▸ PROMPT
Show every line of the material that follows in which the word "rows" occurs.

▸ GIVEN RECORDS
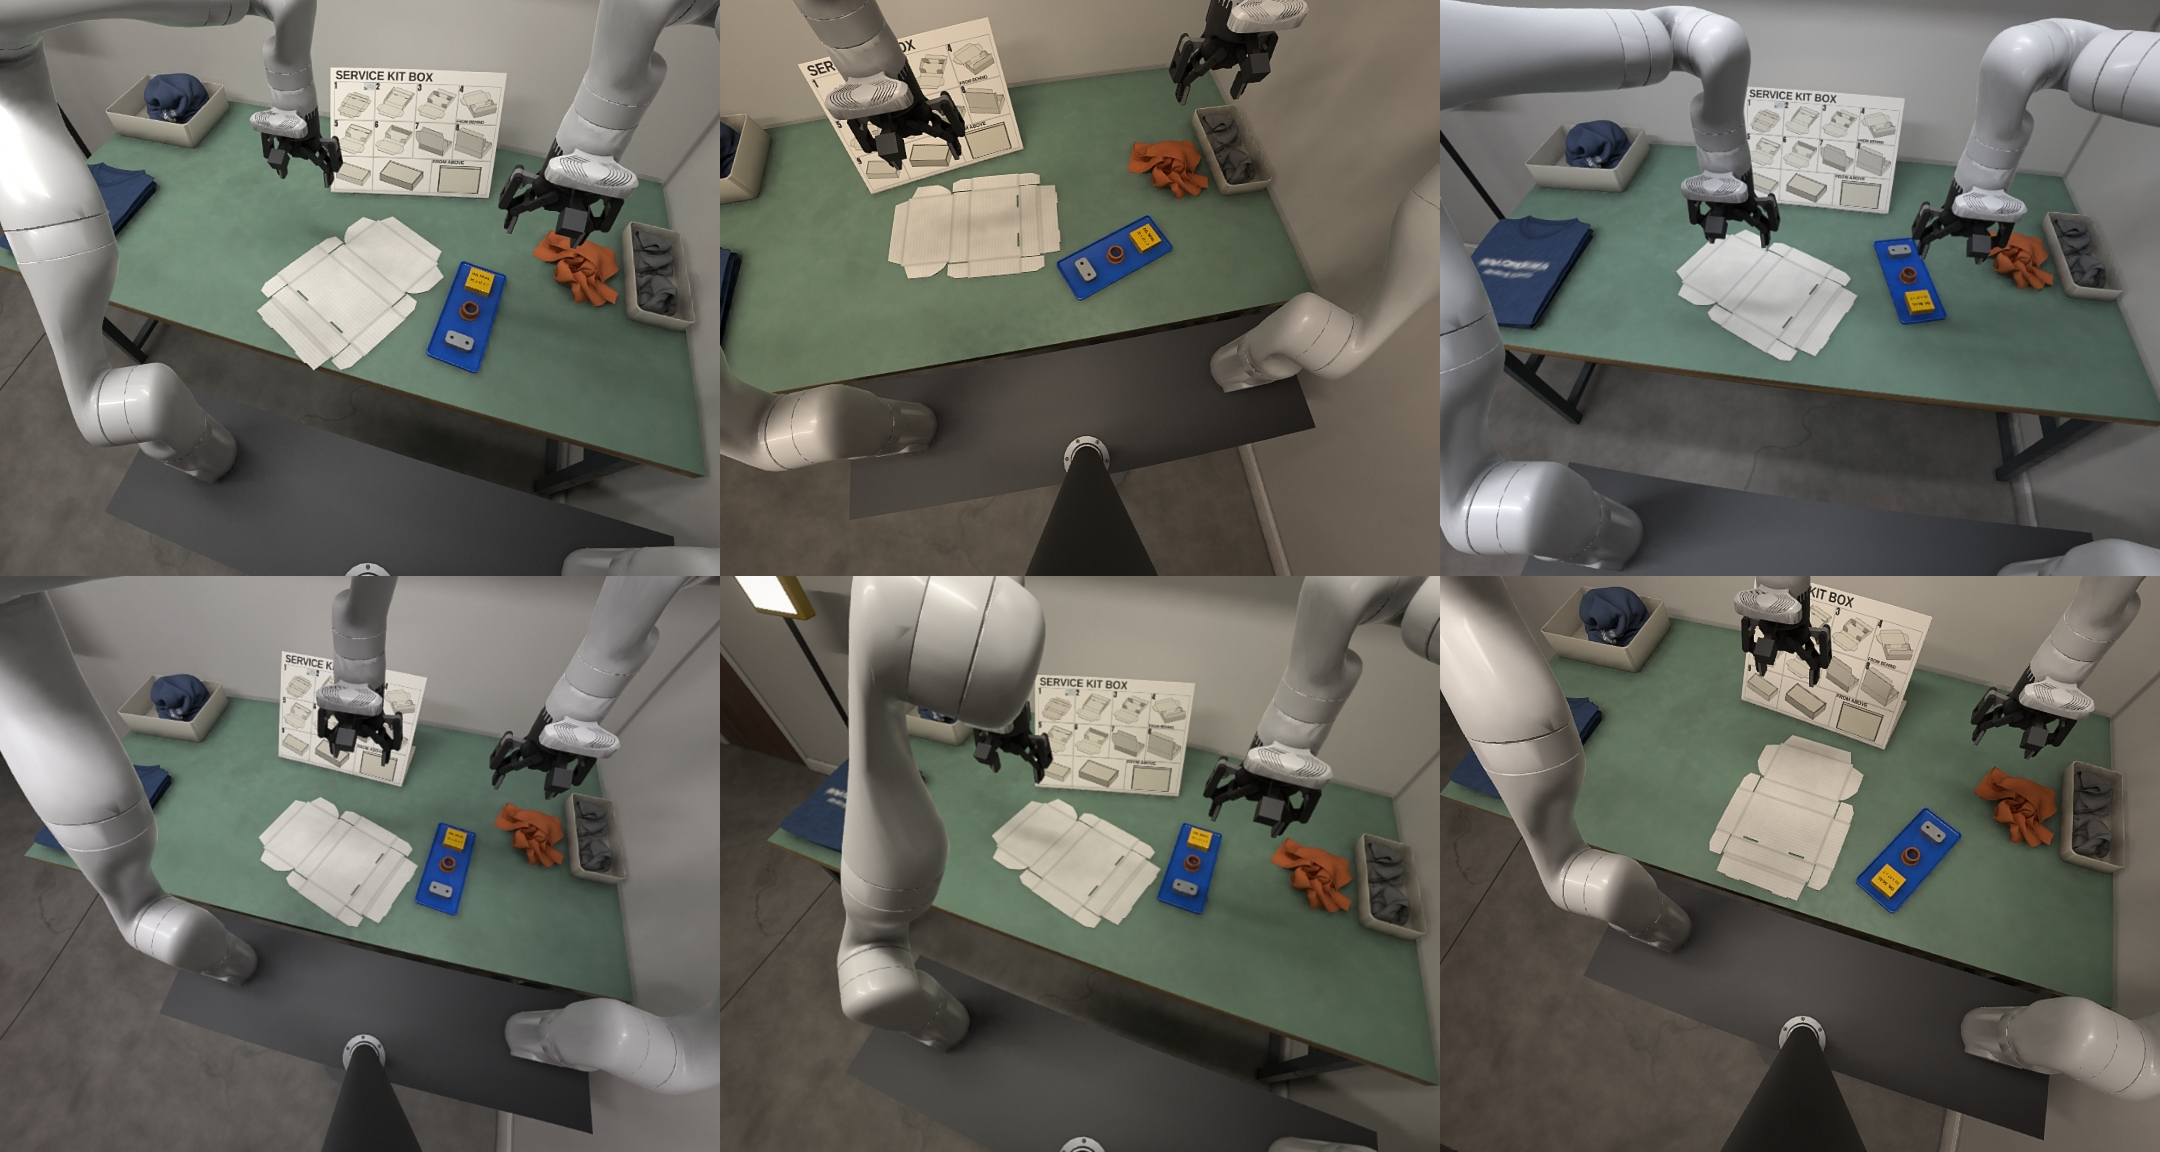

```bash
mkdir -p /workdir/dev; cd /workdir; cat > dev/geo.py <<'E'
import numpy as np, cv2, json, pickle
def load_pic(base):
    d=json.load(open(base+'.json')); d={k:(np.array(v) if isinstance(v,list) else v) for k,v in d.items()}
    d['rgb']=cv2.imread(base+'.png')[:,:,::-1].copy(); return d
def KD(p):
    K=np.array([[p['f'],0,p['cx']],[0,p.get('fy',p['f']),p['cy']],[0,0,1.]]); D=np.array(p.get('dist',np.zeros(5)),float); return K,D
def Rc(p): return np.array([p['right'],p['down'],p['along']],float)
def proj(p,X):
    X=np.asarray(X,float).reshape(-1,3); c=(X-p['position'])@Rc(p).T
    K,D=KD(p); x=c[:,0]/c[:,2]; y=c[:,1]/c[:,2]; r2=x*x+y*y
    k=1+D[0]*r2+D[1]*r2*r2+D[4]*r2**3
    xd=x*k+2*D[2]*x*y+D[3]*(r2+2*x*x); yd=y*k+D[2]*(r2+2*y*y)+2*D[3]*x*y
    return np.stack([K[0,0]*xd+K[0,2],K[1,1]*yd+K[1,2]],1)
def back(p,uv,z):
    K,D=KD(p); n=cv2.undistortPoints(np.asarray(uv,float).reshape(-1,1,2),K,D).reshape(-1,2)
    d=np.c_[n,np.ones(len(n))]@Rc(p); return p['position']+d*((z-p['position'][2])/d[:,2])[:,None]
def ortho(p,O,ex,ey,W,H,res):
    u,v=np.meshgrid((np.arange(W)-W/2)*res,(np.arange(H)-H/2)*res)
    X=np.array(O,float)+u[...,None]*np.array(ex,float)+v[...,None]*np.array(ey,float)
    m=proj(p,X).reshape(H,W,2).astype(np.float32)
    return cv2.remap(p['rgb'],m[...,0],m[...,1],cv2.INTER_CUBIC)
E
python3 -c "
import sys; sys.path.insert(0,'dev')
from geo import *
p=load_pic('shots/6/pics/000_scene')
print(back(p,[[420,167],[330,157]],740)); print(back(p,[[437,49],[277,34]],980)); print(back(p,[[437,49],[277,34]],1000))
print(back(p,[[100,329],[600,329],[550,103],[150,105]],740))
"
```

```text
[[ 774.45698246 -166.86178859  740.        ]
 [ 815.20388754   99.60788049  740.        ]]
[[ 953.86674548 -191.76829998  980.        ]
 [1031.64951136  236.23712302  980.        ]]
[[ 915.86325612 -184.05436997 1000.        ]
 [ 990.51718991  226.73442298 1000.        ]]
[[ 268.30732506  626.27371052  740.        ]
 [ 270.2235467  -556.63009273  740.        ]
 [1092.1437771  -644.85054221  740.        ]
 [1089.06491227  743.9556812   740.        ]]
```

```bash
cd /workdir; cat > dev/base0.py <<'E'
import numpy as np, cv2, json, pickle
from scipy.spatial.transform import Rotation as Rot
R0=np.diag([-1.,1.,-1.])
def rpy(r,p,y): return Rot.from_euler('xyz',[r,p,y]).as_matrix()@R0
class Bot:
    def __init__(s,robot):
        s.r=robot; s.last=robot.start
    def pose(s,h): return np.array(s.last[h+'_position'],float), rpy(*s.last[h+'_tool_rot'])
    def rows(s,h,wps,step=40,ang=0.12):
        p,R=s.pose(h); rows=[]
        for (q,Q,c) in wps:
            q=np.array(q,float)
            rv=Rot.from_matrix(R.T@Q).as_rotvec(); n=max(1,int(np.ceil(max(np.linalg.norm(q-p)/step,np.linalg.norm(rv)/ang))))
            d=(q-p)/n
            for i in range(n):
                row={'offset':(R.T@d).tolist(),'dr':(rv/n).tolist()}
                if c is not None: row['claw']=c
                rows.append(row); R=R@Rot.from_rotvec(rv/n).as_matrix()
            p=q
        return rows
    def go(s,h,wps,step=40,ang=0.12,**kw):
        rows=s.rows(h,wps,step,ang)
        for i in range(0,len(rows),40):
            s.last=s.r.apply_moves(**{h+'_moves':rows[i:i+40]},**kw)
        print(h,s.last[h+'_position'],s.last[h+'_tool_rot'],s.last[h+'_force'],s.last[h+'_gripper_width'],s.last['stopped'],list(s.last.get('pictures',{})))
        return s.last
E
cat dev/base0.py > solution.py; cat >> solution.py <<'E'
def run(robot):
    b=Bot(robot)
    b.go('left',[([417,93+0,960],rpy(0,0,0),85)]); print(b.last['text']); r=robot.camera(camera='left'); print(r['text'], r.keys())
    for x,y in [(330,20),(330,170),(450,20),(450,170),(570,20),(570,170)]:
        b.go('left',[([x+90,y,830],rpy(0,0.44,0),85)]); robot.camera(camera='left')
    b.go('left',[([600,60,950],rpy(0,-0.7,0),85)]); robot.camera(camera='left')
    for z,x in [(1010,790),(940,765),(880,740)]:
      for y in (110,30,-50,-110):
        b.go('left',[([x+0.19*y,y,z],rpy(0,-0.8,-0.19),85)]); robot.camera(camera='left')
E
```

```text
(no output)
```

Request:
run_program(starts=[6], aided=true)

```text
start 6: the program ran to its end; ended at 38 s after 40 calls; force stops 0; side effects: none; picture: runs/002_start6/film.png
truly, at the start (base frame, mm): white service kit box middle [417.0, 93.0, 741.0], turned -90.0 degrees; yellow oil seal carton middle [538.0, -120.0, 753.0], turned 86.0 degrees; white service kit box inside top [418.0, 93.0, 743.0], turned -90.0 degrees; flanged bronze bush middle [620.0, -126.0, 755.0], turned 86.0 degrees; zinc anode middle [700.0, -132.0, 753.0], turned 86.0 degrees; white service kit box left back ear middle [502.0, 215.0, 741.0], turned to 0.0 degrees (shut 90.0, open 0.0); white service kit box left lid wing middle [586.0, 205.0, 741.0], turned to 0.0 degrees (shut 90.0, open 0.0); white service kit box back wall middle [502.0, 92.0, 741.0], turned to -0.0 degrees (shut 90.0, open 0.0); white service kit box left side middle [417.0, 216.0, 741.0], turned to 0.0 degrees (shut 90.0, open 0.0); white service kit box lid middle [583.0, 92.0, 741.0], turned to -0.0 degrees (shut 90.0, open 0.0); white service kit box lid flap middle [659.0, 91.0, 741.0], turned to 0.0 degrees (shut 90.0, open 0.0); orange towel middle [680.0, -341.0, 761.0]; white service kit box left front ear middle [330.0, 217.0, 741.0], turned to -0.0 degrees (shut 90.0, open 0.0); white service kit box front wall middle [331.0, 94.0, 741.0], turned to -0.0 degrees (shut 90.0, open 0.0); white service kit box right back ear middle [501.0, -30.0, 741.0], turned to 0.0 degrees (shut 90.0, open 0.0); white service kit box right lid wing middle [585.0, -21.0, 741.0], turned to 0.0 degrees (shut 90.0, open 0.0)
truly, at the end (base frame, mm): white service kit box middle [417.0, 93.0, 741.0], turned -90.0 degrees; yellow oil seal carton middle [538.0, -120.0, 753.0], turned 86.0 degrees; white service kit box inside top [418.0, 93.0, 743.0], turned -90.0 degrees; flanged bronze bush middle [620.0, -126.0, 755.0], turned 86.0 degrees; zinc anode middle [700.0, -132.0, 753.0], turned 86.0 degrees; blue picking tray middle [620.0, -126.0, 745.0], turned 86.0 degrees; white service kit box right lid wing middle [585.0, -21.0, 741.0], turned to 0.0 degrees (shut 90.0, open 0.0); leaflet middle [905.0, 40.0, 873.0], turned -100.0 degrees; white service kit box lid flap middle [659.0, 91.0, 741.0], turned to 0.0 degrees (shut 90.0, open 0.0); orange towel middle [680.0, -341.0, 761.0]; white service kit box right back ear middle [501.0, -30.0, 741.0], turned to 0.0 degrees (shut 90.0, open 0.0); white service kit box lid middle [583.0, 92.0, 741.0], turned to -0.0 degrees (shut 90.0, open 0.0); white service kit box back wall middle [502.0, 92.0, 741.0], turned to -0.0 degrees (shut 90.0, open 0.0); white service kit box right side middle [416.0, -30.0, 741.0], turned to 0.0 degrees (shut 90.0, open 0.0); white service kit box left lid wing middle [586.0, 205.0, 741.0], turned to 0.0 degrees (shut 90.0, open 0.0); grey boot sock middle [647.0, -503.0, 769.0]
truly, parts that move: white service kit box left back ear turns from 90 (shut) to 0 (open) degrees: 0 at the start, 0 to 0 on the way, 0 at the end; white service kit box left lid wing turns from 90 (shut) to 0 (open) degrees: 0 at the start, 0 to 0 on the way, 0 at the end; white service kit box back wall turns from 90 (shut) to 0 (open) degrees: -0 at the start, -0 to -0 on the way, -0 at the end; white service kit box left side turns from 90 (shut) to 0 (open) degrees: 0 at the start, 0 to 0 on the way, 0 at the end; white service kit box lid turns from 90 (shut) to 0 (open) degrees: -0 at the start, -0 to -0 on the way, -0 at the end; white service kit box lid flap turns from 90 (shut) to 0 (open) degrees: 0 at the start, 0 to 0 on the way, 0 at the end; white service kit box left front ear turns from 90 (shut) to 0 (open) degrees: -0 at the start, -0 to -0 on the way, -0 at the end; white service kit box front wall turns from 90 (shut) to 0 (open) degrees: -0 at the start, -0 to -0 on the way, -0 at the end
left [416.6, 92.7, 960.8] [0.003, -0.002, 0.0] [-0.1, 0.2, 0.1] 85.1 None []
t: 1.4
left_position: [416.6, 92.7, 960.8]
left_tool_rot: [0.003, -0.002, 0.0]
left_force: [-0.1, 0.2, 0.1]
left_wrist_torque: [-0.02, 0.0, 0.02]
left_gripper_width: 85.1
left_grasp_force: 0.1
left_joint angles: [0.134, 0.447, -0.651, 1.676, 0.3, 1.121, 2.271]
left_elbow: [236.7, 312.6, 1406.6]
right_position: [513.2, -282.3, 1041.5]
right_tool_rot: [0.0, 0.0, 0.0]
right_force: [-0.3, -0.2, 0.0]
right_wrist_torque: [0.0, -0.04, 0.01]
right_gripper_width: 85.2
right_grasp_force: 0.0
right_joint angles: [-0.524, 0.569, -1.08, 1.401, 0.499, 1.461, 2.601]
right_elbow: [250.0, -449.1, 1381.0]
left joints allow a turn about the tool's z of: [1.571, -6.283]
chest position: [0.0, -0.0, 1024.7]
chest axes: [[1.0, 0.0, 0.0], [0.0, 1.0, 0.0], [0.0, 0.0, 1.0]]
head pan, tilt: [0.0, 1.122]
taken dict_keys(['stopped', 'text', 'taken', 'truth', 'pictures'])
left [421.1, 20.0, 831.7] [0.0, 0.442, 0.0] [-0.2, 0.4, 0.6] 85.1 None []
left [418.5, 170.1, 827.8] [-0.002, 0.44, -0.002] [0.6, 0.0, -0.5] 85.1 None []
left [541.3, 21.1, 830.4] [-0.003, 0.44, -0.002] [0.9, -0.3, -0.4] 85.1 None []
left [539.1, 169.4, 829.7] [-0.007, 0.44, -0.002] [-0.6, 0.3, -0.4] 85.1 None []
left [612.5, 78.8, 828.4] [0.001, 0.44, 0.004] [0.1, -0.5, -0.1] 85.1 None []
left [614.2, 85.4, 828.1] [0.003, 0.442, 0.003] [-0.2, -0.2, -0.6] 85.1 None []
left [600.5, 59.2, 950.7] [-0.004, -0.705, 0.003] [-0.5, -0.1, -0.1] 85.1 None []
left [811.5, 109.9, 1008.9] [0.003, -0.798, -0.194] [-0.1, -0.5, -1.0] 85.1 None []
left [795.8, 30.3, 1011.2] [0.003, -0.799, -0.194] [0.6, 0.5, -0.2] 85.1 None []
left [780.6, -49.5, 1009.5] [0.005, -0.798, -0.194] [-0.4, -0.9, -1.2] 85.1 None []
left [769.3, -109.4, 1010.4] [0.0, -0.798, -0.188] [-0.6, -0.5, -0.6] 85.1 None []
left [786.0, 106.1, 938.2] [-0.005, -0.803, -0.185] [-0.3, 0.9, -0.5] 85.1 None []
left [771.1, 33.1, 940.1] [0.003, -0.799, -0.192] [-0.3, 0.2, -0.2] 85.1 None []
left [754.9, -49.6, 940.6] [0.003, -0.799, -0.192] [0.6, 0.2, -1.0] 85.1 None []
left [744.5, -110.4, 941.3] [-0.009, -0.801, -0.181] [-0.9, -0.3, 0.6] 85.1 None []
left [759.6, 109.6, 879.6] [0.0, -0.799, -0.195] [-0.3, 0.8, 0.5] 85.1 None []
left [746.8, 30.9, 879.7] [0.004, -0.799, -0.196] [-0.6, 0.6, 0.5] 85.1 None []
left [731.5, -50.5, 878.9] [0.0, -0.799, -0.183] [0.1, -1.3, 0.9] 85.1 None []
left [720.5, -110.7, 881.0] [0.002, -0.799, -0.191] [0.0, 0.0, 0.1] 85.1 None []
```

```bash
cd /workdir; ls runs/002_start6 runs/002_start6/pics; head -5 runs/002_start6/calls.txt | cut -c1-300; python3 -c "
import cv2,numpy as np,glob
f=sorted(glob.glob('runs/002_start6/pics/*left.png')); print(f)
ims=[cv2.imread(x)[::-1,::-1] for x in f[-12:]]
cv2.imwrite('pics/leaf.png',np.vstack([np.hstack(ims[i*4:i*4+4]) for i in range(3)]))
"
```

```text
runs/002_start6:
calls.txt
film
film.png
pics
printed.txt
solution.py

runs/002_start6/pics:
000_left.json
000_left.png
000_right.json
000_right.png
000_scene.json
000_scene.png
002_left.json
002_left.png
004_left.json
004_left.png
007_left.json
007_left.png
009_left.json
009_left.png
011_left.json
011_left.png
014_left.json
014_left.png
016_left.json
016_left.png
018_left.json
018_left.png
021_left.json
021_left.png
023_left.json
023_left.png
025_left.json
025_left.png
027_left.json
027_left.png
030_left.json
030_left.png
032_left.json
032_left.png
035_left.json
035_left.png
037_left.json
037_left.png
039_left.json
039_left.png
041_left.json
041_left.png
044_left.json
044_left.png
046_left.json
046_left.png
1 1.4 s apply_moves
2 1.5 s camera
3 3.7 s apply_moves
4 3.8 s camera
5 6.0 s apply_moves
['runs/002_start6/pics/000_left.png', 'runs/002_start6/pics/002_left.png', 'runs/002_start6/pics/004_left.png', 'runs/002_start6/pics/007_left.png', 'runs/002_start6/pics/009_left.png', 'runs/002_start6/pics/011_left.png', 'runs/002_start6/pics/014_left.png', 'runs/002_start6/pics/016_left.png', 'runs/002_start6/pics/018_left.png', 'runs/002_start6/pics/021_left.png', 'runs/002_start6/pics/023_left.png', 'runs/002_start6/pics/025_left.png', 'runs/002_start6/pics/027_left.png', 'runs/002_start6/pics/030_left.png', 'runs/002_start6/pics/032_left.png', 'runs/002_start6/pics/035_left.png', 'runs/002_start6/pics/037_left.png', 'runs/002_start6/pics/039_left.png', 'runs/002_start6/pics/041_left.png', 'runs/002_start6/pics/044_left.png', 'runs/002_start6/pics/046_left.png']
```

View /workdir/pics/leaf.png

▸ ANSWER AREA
    def rows(s,h,wps,step=40,ang=0.12):
        p,R=s.pose(h); rows=[]
                rows.append(row); R=R@Rot.from_rotvec(rv/n).as_matrix()
        return rows
        rows=s.rows(h,wps,step,ang)
        for i in range(0,len(rows),40):
            s.last=s.r.apply_moves(**{h+'_moves':rows[i:i+40]},**kw)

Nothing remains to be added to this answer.